Panel Paper: Using Student Data to Support Personalized Learning Environments

Friday, November 7, 2014 : 8:30 AM
Enchantment II (Convention Center)

*Names in bold indicate Presenter

Laura S. Hamilton, John F. Pane and Elizabeth D. Steiner, RAND Corporation
Efforts by schools to promote college and career readiness among all students are sometimes hampered by challenges stemming from wide disparities in students’ prior academic preparation and interests. One approach to addressing these disparities is the adoption of Personalized Learning (PL) environments that tailor instruction to individual student needs. An important component of most PL models is a competency-based system that involves assessing students’ initial performance, placing them in appropriate instructional environments, and using data on performance to determine whether students advance to the next grade or level. PL has the potential to promote acceleration of high-achieving students and effective remediation to meet the needs of struggling students, but effective implementation requires educators to have access to high-quality data on student progress and to understand how to use those data appropriately for instructional decision making.

This paper examines data use among educators who are implementing PL models in 24 schools that were funded through the Bill & Melinda Gates Foundation’s Next Generation Learning Challenges initiative. It addresses the following questions:

  1. What features of PL did schools implement and what assessments and data-use initiatives did they adopt to support PL?
  2. To what extent, and for what specific purposes, did teachers and school leaders use student data on achievement as well as interpersonal and intrapersonal skills? How did they engage students in these activities?
  3. What challenges and facilitators did educators encounter in their data-use efforts?
  4. What features of PL implementation are associated with school-level achievement growth?

The paper draws on data from document reviews, administrator interviews, teacher surveys and logs, and site visits to nine schools (including teacher interviews and student focus groups). We examine achievement growth using data from the spring and fall administrations of the NWEA Measures of Academic Progress (MAP) in PL schools as well as data from a matched “virtual comparison group” (VCG).

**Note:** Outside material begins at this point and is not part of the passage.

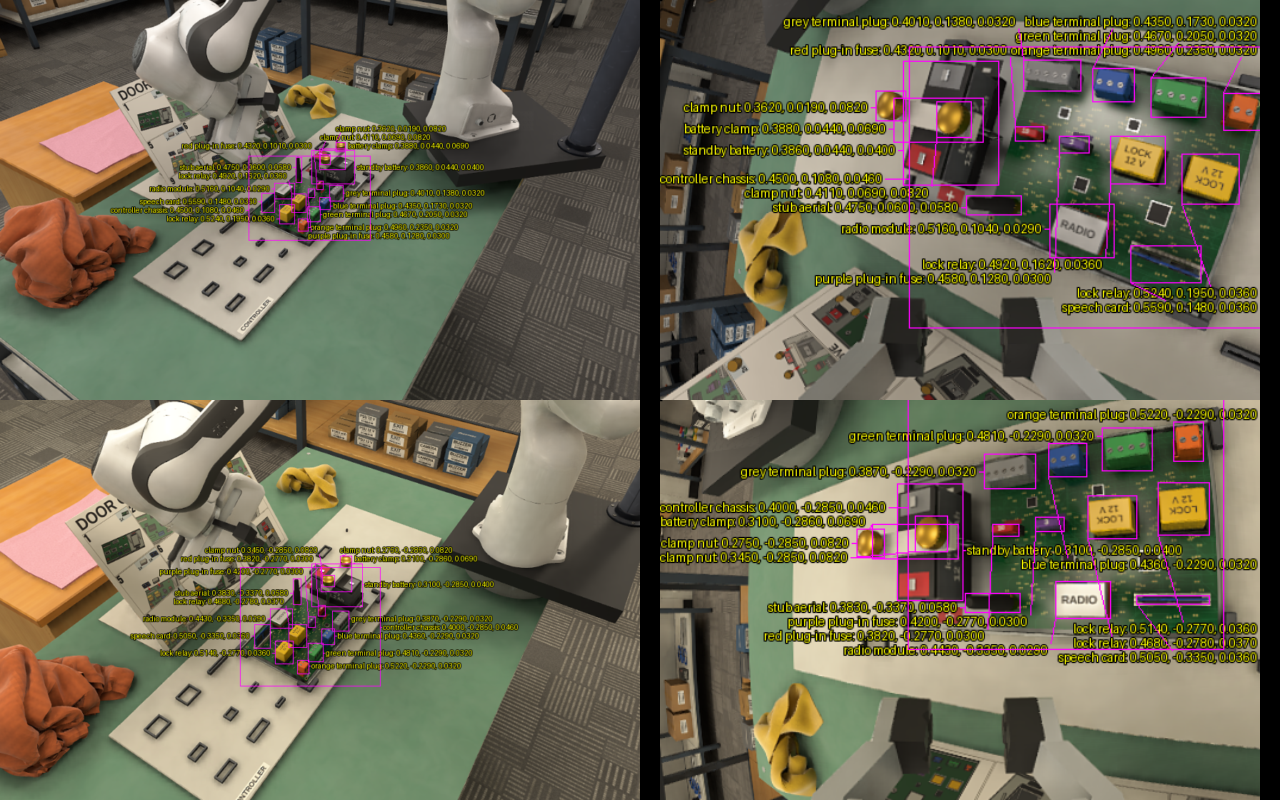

Preliminary findings suggest that PL schools adopted a variety of curricula and assessments to promote personalization, and that they are providing data-use supports that include professional development and online learning management systems. Students corroborated this information, with large majorities indicating that they kept track of their own learning progress and were required to demonstrate mastery before moving on in the curriculum. Challenges include a lack of useful assessment data to determine competency, difficulty finding high-quality measures of interpersonal and intrapersonal skills, difficulty integrating multiple data sources to support the development of individualized student learning plans, inadequate time for PD on data use, tension between the desire to have students work at an appropriate developmental level and pressures to tailor instruction toward meeting grade-level proficiency on state tests, and parent resistance to competency-based advancement.

In light of the growing prevalence of PL in schools, as well as the increasing availability of data systems and assessments that are intended to foster the use of data for decision making, the results from this study will be of interest to practitioners and policymakers who are working to identify strategies for meeting all students’ needs.